Why Elite Soldiers Fail at Survival School
Busy moms often outlast Navy SEALs in the desert—and what the training mismatch tells us about navigating life's challenges.
Navy SEALs are some of the toughest human beings on the planet. No doubt. “Never quit” is a mantra across Special Forces.
But many of them do quit—under circumstances many everyday people don’t.
“We get a lot of badass active-duty and former Navy SEALs and Special Forces soldiers on our courses,” Jay Carson, former Executive Director and now Instructor at the Boulder Outdoor Survival School (BOSS) told me. “We’ve noticed they often struggle and do the worst. A surprising number fail.”
Meanwhile, some of the most unassuming people finish BOSS survival courses strong. People like busy moms, middle school principals, and hippies without a hardcore bone in their body.

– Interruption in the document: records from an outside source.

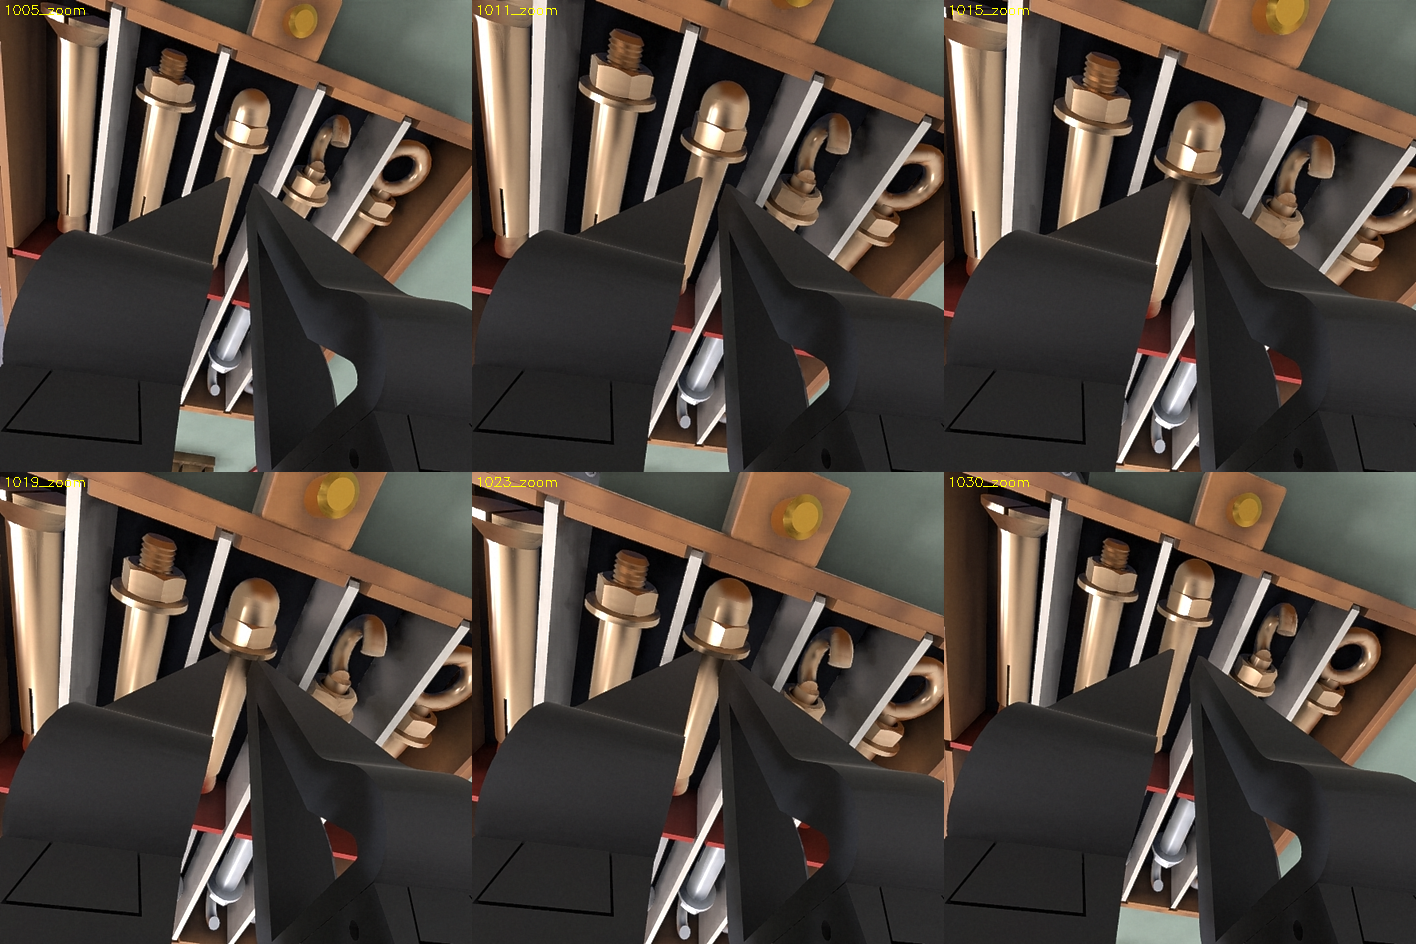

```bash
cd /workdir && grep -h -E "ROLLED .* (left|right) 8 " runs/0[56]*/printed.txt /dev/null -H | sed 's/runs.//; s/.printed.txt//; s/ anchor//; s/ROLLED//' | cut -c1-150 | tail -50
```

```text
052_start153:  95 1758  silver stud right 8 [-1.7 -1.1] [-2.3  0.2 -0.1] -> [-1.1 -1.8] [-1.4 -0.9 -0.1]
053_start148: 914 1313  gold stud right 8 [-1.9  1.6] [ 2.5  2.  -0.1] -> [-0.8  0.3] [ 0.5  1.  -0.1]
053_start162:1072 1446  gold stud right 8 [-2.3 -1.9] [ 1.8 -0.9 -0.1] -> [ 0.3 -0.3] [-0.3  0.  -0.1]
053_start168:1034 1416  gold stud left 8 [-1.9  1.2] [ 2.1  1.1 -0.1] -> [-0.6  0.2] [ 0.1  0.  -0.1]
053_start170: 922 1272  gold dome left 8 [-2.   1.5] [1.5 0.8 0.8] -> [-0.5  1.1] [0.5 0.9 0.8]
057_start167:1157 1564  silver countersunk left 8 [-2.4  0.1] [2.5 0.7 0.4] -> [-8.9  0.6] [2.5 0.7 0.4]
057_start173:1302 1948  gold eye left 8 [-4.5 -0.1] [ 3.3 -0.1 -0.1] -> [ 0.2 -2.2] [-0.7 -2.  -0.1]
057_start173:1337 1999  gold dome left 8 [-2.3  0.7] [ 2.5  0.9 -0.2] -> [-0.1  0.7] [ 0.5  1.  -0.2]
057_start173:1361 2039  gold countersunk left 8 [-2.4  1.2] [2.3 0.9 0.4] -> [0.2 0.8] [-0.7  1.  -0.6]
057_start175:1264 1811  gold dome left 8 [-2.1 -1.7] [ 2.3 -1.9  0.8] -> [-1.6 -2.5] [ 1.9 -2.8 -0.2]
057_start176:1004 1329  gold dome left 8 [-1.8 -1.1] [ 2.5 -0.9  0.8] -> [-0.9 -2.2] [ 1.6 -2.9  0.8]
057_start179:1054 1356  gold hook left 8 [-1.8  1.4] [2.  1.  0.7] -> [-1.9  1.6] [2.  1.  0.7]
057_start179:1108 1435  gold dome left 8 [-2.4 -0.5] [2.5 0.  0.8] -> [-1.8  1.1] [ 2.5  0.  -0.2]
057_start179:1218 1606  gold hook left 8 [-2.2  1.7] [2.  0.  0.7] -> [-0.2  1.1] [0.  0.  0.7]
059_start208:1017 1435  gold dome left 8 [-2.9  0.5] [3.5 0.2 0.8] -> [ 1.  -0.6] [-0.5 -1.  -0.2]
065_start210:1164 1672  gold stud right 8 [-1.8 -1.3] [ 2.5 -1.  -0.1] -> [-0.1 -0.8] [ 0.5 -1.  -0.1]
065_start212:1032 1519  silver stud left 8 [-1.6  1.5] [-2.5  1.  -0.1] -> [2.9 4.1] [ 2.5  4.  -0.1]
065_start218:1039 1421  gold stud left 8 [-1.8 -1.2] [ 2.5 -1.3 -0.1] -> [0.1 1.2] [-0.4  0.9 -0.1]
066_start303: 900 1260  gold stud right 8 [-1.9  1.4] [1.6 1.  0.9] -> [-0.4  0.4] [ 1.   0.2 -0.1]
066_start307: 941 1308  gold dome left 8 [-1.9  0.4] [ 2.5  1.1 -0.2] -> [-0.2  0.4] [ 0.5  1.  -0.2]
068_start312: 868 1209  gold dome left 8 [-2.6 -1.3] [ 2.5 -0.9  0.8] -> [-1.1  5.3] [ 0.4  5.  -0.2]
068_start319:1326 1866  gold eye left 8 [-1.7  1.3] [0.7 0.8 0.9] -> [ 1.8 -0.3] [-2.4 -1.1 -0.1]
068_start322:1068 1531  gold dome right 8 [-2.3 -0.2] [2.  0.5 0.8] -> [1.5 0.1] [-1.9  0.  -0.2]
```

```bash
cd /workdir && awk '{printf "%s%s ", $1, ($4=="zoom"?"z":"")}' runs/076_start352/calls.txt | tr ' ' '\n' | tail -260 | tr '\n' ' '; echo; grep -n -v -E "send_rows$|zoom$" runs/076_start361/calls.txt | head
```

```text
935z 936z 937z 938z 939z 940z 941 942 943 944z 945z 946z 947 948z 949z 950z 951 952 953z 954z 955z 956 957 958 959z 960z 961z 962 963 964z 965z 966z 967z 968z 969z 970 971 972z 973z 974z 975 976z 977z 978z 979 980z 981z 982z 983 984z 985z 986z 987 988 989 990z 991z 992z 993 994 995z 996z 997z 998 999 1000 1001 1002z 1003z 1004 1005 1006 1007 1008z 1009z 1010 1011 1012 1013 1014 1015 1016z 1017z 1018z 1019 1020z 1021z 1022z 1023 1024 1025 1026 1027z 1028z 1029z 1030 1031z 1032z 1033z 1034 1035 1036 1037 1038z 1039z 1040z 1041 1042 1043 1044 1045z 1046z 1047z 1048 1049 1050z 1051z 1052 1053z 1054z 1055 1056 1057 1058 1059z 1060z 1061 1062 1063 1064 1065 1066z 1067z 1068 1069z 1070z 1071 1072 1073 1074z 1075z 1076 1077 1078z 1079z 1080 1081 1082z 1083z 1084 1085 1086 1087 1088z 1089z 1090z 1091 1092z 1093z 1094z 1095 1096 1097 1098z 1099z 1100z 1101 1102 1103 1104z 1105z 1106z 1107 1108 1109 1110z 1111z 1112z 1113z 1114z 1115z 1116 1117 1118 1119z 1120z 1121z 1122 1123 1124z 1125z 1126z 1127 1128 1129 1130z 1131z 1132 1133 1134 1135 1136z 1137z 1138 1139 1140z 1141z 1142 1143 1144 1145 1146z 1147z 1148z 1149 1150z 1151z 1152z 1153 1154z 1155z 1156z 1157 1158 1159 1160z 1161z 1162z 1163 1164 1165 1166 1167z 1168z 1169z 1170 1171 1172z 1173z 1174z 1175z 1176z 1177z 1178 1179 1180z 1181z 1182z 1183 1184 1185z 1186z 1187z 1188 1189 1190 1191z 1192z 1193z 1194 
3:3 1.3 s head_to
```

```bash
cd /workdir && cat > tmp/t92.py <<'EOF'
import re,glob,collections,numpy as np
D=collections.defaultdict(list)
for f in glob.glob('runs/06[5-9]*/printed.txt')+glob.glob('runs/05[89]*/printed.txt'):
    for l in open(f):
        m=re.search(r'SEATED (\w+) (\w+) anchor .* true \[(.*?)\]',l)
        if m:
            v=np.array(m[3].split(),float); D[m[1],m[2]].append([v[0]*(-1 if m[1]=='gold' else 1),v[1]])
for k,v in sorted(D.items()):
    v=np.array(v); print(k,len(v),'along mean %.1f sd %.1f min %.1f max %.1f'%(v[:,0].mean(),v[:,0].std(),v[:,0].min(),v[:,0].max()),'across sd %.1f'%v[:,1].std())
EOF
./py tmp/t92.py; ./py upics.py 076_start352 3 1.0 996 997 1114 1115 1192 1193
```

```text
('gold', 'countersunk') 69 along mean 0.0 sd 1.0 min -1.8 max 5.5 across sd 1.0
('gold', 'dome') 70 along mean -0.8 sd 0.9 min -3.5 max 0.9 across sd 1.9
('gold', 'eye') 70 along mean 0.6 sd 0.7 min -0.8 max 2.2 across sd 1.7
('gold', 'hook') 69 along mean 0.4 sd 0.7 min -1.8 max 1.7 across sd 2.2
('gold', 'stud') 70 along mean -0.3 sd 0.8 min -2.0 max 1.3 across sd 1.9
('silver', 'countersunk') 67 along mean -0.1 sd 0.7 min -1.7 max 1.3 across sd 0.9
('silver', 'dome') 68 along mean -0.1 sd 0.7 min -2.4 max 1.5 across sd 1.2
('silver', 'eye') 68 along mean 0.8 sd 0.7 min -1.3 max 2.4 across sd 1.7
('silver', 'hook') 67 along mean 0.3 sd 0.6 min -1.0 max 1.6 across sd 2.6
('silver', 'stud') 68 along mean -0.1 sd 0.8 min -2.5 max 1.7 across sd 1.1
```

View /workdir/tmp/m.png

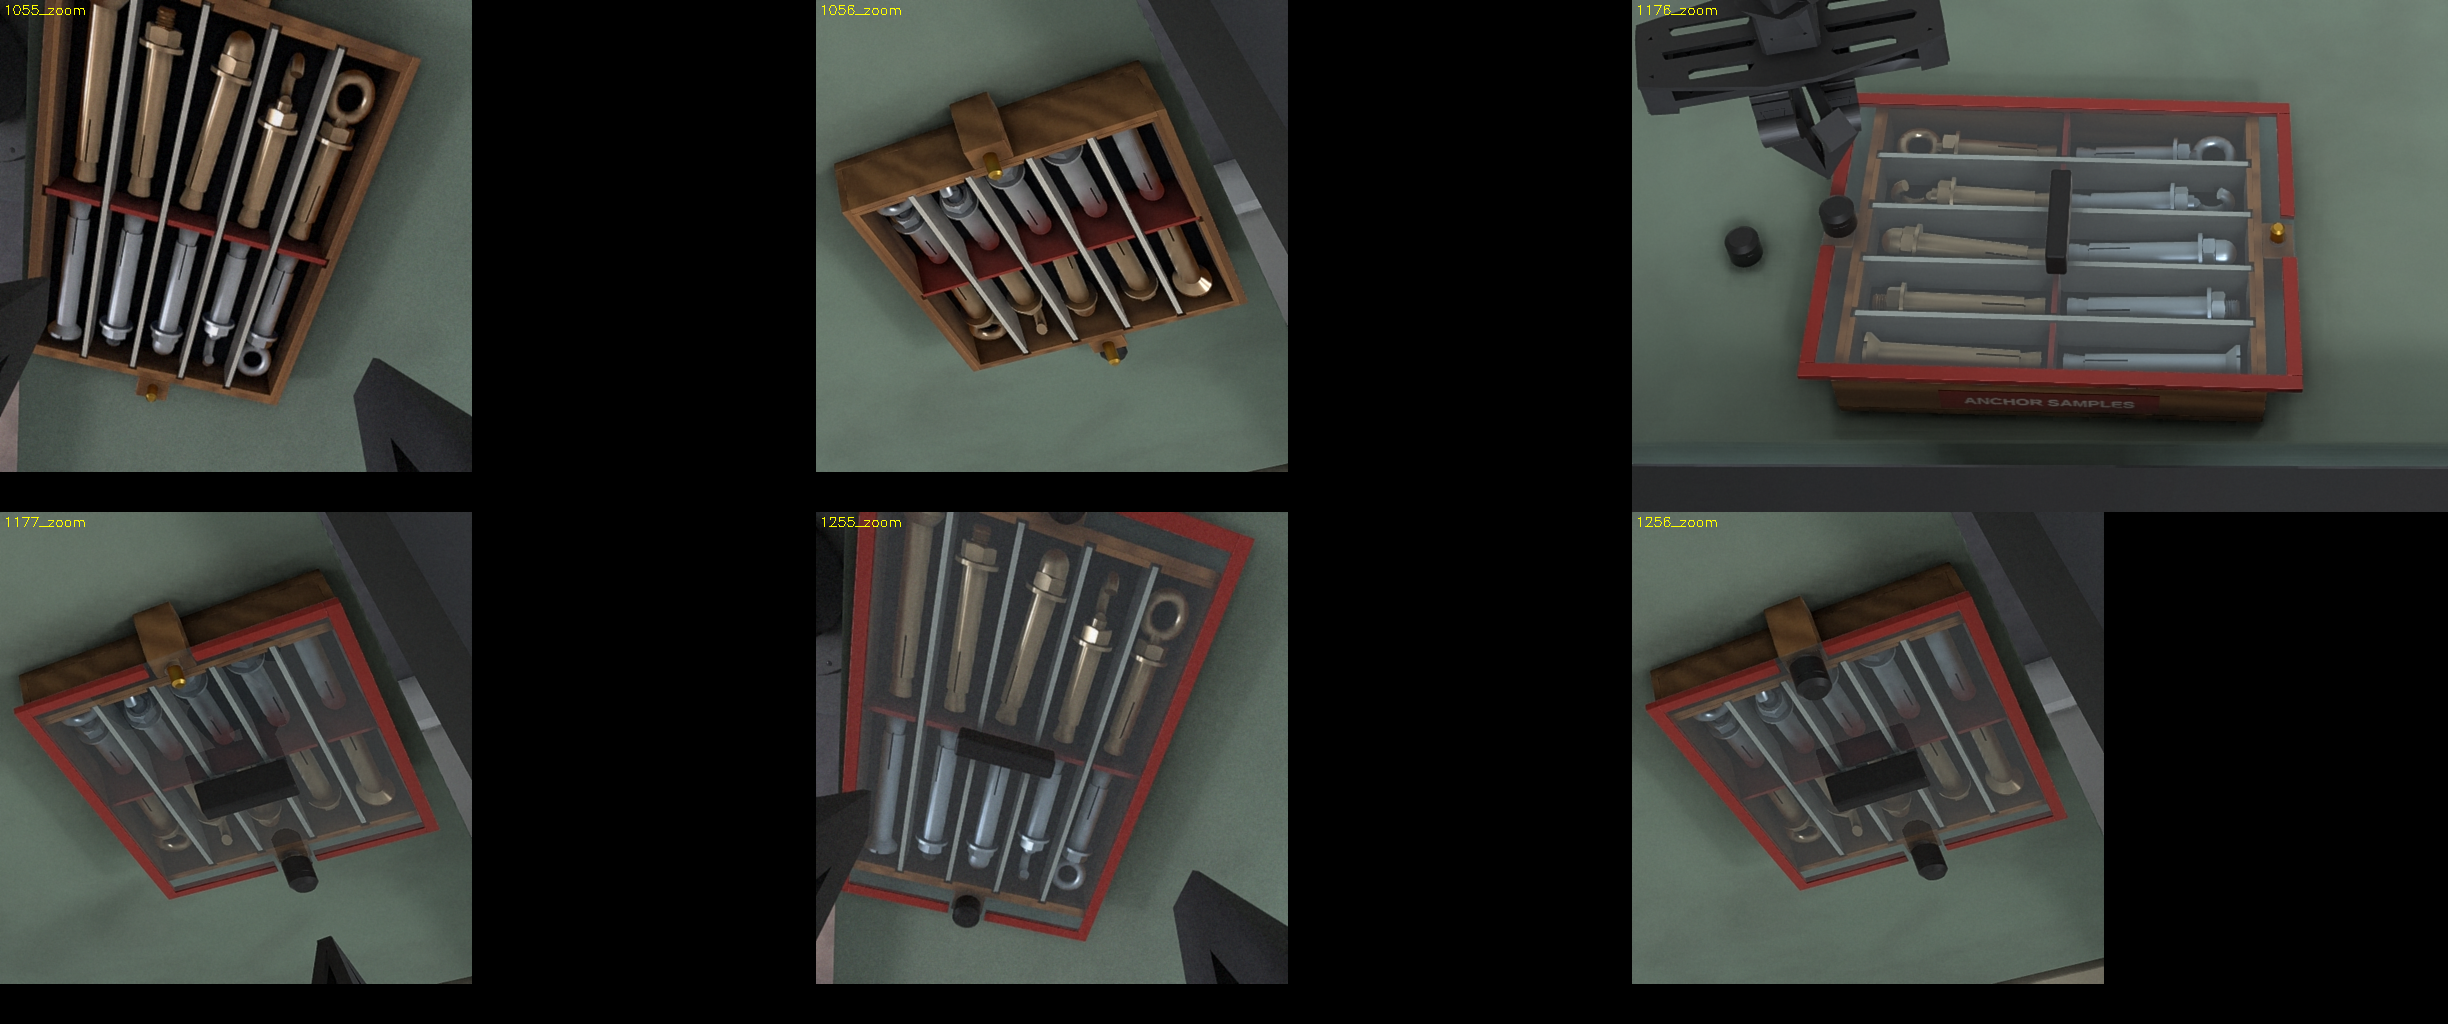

BOSS has been called “the toughest survival school in the world.” Instructors take a small group out into the desert of the Colorado Plateau and teach them to live off the land—for one to four weeks with only the clothes they’re wearing and a wool blanket, poncho, water bottle, knife, and a stainless-steel cup. No tents, sleeping bags, or other gear.
Today’s post explores the psychology behind why a SEAL would quit before a busy mom—and how it can help you get through challenges in your own life, whether you signed up for them or not.
We’ll cover:
The reason special operations soldiers tend to struggle on BOSS courses while a middle school principal doesn’t.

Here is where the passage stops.